The report also strains when it attempts to use the 2007 dismissals and settlements to analyze the 2007 filings.

Obviously, the cases that were dismissed or settled in 2007 were mostly filed before 2007. The fact that cases filed before 2007 were dismissed in 2007 really doesn’t tell you whether or not the cases filed in 2007 are meritorious or if “corporate malfeasance” is or is not “on the rise.” It is likely that the cases dismissed or settled in 2007 were actually filed over the course of several calendar years, so the raw numbers of dismissals, settlements and filings in a single calendar year may have little or no meaningful interrelationship, and further data (such as, for example, the total number and filing dates of pending cases) is required to make any useful comparisons or even to try to conclude, for example,  that West Coast courts have become "less receptive."  

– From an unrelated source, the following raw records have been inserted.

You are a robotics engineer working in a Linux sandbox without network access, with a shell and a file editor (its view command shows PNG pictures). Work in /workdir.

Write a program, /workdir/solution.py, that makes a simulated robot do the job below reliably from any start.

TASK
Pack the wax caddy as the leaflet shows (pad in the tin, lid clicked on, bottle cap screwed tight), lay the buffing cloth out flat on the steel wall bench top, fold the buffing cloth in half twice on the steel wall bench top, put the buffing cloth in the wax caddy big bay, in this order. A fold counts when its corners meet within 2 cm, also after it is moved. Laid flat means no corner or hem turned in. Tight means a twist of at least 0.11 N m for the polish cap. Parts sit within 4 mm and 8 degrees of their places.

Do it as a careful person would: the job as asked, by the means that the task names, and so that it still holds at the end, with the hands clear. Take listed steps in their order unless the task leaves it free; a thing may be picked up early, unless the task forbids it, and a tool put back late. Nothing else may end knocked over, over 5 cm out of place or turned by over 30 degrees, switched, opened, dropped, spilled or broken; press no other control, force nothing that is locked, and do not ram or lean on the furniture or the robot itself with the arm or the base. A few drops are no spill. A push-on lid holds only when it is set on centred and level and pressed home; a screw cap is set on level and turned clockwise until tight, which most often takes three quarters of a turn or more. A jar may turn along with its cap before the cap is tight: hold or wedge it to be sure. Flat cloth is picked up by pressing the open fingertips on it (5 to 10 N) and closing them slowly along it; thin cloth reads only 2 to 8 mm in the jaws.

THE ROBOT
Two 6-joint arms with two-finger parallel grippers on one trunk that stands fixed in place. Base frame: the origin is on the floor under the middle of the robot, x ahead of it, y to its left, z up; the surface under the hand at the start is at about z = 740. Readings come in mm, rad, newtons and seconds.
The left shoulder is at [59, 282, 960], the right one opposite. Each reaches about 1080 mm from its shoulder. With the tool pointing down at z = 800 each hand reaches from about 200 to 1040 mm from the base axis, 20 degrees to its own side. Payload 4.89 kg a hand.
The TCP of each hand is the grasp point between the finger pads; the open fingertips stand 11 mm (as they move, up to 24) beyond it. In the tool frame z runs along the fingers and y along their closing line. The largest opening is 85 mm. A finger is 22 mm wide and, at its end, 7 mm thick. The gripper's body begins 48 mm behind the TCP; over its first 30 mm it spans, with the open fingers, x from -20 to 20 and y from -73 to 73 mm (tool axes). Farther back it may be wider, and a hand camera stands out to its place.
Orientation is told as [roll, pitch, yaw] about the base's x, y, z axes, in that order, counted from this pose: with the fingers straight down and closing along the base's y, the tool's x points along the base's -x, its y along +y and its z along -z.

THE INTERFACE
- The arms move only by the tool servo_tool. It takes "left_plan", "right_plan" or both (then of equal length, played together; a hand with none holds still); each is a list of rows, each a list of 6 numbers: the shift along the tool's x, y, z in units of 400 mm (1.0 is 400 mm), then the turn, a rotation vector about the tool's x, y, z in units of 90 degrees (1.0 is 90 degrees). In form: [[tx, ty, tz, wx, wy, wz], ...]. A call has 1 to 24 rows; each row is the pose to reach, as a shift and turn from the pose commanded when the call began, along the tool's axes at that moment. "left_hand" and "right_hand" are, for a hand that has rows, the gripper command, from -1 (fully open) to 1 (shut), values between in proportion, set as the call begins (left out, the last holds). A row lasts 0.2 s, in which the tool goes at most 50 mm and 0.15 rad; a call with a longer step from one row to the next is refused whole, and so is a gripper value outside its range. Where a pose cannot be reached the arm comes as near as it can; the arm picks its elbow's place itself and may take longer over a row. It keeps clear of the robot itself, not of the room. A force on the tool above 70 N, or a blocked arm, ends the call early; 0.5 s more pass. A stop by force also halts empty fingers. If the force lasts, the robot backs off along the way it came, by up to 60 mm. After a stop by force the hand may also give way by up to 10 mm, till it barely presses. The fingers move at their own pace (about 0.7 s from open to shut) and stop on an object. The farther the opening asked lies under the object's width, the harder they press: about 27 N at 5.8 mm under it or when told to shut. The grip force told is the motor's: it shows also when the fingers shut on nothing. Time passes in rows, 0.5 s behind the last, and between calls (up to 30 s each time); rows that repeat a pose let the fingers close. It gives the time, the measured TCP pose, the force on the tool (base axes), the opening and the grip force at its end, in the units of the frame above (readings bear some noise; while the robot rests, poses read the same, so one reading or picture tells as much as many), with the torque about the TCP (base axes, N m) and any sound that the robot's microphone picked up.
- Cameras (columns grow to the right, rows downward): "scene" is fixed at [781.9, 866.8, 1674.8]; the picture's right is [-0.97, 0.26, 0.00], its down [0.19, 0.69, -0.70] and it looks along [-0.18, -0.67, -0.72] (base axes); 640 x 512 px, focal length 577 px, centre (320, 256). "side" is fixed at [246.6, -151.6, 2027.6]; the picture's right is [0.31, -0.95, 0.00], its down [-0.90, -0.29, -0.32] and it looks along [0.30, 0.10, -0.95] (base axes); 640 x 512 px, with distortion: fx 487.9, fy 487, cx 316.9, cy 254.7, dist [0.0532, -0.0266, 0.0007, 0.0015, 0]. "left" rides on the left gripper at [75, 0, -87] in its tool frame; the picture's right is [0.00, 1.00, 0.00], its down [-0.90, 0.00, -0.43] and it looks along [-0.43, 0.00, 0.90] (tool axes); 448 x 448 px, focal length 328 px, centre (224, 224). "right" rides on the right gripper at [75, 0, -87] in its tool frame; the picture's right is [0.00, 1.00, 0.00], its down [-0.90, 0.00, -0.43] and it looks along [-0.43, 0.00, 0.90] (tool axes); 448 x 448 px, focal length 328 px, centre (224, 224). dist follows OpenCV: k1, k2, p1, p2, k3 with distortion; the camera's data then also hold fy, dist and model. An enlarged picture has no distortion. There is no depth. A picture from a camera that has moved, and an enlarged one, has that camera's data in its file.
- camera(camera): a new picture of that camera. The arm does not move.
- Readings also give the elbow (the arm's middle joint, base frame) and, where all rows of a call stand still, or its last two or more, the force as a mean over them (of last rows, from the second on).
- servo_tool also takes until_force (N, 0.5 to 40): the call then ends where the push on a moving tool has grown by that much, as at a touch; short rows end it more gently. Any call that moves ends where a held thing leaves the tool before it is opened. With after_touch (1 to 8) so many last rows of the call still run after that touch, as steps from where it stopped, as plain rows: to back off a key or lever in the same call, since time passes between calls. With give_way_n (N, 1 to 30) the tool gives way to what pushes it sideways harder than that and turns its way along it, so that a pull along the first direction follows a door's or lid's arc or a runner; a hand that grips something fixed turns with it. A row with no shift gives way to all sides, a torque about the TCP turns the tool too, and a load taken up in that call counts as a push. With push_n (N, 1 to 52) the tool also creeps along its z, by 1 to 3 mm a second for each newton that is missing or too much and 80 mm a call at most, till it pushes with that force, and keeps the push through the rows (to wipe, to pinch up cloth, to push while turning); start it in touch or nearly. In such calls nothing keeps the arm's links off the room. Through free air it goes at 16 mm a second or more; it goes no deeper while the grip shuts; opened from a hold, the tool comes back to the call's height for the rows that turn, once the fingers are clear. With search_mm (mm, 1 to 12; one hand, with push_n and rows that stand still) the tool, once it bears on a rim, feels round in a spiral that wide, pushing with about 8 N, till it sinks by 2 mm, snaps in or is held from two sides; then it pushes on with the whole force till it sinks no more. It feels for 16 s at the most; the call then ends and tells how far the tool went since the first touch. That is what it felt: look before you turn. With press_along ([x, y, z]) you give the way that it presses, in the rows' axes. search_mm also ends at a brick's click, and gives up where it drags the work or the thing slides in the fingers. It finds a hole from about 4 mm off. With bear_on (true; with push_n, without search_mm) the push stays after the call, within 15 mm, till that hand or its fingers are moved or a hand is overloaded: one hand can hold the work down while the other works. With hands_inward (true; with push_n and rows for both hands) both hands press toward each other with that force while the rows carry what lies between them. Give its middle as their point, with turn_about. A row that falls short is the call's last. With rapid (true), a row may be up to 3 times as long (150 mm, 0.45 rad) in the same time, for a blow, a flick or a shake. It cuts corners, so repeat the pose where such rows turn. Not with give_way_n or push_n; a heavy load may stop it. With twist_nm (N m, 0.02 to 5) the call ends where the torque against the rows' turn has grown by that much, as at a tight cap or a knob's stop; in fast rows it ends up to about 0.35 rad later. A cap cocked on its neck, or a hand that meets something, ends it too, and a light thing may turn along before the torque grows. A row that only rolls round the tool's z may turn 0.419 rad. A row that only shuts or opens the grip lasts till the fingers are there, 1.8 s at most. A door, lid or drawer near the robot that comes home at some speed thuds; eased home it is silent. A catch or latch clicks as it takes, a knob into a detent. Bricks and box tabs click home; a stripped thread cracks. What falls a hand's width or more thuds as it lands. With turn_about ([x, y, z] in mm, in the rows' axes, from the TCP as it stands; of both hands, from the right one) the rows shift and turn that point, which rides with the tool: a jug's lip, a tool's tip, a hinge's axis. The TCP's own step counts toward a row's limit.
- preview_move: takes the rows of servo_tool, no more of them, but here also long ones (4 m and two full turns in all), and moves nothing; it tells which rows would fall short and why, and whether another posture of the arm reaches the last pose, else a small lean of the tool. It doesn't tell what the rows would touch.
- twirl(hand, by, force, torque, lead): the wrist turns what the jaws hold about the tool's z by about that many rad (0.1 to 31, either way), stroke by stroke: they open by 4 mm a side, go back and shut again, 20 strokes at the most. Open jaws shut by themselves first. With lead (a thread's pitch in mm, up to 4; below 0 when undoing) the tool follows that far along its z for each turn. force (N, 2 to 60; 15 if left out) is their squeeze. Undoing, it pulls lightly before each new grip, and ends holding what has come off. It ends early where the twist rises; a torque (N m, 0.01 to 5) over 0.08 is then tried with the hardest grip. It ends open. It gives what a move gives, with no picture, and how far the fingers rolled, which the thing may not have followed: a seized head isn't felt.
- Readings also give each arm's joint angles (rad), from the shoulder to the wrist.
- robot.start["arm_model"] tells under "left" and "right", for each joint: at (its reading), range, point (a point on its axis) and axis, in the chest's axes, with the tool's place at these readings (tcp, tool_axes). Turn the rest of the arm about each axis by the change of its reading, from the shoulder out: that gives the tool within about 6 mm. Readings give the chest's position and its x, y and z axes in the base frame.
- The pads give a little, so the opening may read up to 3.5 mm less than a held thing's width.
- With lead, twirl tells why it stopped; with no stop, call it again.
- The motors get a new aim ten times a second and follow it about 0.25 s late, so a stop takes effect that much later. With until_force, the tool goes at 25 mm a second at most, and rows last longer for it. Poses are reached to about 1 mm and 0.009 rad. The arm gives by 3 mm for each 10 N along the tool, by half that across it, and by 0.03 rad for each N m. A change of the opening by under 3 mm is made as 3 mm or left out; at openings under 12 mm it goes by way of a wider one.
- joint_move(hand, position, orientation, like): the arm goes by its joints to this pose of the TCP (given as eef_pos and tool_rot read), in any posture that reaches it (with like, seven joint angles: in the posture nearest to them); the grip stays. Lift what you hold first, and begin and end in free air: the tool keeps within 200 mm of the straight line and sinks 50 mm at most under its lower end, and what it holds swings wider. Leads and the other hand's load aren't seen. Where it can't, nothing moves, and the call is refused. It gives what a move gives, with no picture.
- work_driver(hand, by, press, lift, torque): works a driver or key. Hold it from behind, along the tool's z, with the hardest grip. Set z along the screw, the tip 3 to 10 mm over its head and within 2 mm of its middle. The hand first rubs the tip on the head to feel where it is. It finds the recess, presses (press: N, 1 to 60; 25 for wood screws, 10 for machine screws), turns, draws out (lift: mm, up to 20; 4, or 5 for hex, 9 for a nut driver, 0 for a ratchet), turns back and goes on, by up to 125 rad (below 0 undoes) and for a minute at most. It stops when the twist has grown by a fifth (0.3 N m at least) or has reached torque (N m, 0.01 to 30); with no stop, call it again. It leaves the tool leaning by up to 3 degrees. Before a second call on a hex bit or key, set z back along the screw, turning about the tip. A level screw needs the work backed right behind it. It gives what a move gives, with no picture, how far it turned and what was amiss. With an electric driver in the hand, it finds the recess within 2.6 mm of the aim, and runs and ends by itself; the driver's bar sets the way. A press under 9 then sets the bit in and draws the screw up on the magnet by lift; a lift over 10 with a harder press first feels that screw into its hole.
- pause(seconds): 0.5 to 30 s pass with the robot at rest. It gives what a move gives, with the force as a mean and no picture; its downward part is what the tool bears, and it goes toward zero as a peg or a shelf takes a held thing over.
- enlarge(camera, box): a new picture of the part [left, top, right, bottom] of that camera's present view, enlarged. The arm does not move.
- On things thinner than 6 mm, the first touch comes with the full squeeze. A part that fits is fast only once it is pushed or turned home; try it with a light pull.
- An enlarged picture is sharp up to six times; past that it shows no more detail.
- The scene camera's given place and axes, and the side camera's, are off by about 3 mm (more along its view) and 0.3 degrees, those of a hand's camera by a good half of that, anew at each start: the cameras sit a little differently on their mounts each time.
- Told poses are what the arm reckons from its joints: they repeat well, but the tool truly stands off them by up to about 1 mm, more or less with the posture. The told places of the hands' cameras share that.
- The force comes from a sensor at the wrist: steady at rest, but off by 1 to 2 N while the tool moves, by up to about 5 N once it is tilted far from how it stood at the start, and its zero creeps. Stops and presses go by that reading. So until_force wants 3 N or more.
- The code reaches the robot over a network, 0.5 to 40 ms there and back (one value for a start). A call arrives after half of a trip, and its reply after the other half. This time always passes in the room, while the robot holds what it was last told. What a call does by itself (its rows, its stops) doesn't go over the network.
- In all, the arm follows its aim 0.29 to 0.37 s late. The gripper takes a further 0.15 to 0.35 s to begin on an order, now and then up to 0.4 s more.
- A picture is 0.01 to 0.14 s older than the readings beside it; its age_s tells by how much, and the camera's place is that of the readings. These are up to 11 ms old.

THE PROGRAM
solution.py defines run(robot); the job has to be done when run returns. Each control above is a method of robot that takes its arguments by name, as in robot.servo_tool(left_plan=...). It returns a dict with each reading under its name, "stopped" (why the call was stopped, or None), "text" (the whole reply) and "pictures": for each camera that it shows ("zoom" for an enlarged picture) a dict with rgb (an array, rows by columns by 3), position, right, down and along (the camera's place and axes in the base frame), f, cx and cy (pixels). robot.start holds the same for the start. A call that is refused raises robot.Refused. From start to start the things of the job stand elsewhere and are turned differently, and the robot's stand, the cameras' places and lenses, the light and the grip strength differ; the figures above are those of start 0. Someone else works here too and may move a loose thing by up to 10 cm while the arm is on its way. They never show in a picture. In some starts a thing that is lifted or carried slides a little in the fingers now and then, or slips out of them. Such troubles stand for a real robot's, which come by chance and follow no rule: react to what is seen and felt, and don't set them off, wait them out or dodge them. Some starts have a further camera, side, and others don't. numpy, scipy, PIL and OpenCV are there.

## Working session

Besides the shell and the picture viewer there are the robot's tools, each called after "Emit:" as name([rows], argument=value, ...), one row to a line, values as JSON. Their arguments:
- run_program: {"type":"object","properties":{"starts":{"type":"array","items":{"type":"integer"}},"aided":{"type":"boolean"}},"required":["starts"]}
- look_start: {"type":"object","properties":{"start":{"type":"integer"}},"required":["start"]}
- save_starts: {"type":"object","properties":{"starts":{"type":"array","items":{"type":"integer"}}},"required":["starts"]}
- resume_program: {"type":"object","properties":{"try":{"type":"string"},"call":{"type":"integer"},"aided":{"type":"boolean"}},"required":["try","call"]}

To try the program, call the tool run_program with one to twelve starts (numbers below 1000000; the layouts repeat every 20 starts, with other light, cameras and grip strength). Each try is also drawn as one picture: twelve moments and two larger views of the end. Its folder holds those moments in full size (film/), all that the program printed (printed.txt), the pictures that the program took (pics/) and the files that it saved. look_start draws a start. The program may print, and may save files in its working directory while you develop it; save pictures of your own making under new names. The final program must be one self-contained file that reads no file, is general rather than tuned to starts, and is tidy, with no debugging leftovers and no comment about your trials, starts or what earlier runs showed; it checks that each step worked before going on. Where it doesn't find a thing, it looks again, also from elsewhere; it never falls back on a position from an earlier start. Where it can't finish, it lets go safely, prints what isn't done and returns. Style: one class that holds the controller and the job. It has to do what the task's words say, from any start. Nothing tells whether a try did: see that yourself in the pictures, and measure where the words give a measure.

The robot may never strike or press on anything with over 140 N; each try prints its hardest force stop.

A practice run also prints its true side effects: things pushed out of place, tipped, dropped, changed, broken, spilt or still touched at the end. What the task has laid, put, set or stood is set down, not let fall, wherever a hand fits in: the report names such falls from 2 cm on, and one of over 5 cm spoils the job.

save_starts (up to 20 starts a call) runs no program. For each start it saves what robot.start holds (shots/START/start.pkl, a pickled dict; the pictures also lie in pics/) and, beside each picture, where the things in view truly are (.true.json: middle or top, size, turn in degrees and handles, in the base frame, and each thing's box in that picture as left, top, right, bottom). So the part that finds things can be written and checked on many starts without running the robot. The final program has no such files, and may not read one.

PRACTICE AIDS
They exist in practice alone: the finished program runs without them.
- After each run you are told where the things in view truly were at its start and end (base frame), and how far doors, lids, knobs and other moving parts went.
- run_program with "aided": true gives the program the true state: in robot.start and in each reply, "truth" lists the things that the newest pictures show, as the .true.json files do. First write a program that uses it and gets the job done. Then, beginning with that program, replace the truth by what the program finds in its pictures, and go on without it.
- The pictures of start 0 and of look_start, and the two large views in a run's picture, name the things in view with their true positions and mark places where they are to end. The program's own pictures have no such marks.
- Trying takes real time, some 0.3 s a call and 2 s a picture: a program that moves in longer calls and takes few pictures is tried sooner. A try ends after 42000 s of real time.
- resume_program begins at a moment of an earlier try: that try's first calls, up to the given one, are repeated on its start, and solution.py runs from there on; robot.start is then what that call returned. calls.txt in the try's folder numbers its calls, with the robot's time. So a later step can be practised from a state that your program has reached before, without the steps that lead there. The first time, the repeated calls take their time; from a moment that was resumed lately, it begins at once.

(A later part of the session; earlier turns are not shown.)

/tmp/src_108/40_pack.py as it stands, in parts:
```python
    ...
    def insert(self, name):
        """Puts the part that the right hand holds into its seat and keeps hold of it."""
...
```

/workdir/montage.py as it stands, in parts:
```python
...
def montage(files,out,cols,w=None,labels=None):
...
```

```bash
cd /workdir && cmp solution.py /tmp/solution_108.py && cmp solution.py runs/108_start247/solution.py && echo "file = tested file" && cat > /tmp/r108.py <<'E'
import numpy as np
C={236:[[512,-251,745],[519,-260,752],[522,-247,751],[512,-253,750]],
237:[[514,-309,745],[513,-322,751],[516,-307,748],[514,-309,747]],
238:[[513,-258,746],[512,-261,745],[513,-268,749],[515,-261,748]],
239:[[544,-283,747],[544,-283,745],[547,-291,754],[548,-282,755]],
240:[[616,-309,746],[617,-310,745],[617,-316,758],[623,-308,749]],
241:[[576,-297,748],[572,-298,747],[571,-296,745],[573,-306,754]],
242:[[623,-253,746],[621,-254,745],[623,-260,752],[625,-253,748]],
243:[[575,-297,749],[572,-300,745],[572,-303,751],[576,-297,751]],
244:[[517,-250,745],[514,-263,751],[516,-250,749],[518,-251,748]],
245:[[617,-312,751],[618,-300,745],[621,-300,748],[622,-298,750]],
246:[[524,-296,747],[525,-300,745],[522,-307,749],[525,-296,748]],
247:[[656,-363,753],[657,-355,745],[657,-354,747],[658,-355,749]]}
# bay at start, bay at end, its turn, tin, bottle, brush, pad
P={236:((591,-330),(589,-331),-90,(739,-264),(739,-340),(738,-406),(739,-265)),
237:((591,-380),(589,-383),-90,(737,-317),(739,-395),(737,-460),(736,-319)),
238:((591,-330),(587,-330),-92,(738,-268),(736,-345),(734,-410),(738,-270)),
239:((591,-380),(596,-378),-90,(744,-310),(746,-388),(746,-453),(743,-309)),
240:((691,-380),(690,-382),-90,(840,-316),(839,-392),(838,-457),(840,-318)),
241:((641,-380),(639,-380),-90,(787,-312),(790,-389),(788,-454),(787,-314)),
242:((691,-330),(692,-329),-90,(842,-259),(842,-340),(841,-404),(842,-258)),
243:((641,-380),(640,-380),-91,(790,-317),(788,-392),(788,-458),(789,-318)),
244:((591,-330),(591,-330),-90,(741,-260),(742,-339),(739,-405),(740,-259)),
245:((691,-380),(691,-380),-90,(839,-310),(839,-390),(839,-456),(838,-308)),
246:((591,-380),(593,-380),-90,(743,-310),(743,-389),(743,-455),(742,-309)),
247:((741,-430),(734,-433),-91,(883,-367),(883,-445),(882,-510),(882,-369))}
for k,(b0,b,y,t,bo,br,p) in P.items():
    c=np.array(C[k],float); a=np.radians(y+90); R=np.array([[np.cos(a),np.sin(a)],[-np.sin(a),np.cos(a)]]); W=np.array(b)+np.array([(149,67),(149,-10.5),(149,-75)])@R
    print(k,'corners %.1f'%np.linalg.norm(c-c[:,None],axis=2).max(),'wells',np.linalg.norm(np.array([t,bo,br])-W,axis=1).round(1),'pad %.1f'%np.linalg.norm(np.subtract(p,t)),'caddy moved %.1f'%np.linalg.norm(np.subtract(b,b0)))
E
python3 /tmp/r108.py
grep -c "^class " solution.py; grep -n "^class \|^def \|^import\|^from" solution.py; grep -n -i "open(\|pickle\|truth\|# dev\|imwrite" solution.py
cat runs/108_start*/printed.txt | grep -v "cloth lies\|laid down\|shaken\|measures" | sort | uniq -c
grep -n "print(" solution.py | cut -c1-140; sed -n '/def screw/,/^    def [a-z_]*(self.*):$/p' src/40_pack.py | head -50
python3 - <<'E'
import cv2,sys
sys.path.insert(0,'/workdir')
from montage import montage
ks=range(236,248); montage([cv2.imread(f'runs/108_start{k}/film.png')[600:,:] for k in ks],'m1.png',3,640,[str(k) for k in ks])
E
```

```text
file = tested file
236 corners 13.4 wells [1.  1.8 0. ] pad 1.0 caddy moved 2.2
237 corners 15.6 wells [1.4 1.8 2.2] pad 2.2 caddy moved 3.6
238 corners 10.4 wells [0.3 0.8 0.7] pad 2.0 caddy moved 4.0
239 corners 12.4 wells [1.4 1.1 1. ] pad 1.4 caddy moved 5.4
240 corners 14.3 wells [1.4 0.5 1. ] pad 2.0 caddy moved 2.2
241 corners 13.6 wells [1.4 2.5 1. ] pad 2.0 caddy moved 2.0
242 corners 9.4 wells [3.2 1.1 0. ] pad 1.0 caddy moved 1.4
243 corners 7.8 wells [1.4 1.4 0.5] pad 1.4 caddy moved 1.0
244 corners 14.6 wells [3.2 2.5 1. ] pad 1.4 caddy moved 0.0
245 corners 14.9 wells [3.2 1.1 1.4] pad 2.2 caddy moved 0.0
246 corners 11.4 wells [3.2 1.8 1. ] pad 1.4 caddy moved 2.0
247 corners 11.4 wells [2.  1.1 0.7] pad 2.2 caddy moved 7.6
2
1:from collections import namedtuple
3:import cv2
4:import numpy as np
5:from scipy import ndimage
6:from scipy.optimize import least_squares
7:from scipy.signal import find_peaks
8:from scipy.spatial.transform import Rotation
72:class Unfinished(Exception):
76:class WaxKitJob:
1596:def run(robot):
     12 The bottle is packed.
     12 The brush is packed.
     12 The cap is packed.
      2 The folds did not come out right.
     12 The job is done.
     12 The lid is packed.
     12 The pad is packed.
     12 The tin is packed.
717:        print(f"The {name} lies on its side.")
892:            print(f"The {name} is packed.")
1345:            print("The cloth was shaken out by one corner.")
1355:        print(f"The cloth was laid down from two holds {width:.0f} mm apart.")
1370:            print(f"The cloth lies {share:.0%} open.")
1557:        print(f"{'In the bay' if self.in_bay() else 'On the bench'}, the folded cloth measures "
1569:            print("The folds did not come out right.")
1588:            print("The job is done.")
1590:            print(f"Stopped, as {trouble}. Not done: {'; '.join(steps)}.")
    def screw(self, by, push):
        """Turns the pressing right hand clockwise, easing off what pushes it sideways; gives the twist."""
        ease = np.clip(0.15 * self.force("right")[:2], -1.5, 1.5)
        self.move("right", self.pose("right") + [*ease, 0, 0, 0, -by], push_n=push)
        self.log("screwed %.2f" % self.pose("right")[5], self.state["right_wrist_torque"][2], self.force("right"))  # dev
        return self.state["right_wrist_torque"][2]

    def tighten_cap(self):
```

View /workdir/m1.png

The fact that median settlements in 2007 in the Ninth Circuit were lower than prior years’ median settlements tells you only that the median was lower. It does not tell you whether or not the 2007 settlements were “cheaper” than settlements in prior years in the Ninth Circuit or than 2007 settlements elsewhere, as these kinds of comparisons require not only the dollar figure at which the cases settled, but also the amount of investor loss that was at stake for each case category compared. Without further information, there is no way to know whether or not the lower 2007 median is simply due to smaller cases being settled in 2007 than in prior years in the Ninth Circuit, or in 2007 elsewhere. There is certainly nothing about the lower 2007 median alone that analytically supports the view that 2007 cases filed in California are “weaker than those filed in New York and elsewhere.”

The report’s commentary about the options backdating cases is interesting, and the most useful addition I can make to the report’s analysis about option backdating case dispositions is to refer readers to my running list of options backdating settlements, dismissals and denials, which can be accessed here.

And finally, because I can’t seem to write a concluding paragraph for this post without discretion making me hit the delete button, that’s a wrap.